Tuesday, April 15, 2014

Easy Bean Sloppy Joe’s

Easy Bean Sloppy Joe's
I have been delinquent in posting, mostly because my tasting partner and I are remodeling our family home and have spent every waking hour moving out of our house and into our rental unit.  I have also been trying to sell furniture and other items that we have decided will not go in our redesigned home, so I have not had time to post.  While I was moving my kitchen out, I found some tepary beans from Rancho Gordo and a couple of packets of Lowry’s Sloppy Joe mix.  I decided to soak the tepary beans over night, cook them up in the morning with some carrots, onions and a bay leaf, and then use the cooked beans as the base for the Sloppy Joes.  This is cheating, so to speak, using a spice packet, but who has time to cook in the middle of a move?  And, instead of serving the bean mixture on buns, I served the bean version of Sloppy Joe’s over baked yams.  Delicious! 

recipe after the jump

Easy Bean Sloppy Joe’s

1 pound Tepary beans (I used Rancho Gordo)

1 onion, diced
3 carrots, diced
2 Bay leaves

Pick through beans, rinse and add to medium size pot, cover with at least 2 inches of water and soak over night.  Add diced onions, carrots and bay leaf to pot in the morning, and bring water to a boil, then lower heat to a simmer, and simmer beans until tender, about 1 ½ to 2 hours.  Drain and put aside until ready to use.
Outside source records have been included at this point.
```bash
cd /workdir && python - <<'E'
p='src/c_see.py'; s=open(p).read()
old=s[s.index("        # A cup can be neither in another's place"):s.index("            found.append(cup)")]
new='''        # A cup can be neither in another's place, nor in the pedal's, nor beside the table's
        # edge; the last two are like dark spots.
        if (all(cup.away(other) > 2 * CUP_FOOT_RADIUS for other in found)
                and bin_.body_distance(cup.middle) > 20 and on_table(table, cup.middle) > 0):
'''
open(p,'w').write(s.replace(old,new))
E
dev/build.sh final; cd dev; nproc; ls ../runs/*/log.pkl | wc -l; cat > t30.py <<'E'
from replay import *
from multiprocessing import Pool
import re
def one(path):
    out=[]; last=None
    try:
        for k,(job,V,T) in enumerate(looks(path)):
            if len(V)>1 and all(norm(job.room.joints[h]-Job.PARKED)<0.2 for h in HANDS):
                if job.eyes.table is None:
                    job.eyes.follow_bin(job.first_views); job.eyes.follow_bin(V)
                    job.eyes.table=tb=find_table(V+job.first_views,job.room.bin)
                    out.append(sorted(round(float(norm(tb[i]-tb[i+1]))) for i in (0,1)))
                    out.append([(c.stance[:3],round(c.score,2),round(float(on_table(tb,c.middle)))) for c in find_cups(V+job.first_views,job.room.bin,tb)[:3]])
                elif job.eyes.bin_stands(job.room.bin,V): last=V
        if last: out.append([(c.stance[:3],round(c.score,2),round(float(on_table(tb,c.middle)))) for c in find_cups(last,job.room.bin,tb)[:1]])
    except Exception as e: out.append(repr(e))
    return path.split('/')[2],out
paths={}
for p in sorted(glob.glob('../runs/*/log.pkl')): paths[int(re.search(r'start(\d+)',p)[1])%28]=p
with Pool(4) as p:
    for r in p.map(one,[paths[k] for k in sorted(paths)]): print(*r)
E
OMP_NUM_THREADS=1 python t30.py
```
Sloppy Joe and bean mixture:

1 diced red pepper
1 TBLS of oil
2 packages of Lowry’s Sloppy Joe mix
2 – 6 ounce cans of tomato paste
2 cups of water
cooked Tepary beans from above

Heat about 1 TBSL of oil in a deep skillet, add diced red peppers and sauté until soft.  Add water, spice packets and tomato paste, stir until combined.  Add cooked Tepary beans, and stir to combine.  Heat through until warm and served over a baked yam.

Baked Yams
4 Yams, washed

Bake yams on a parchment lined sheet pan, at 350 degrees, for about 1 1//2 hours until done.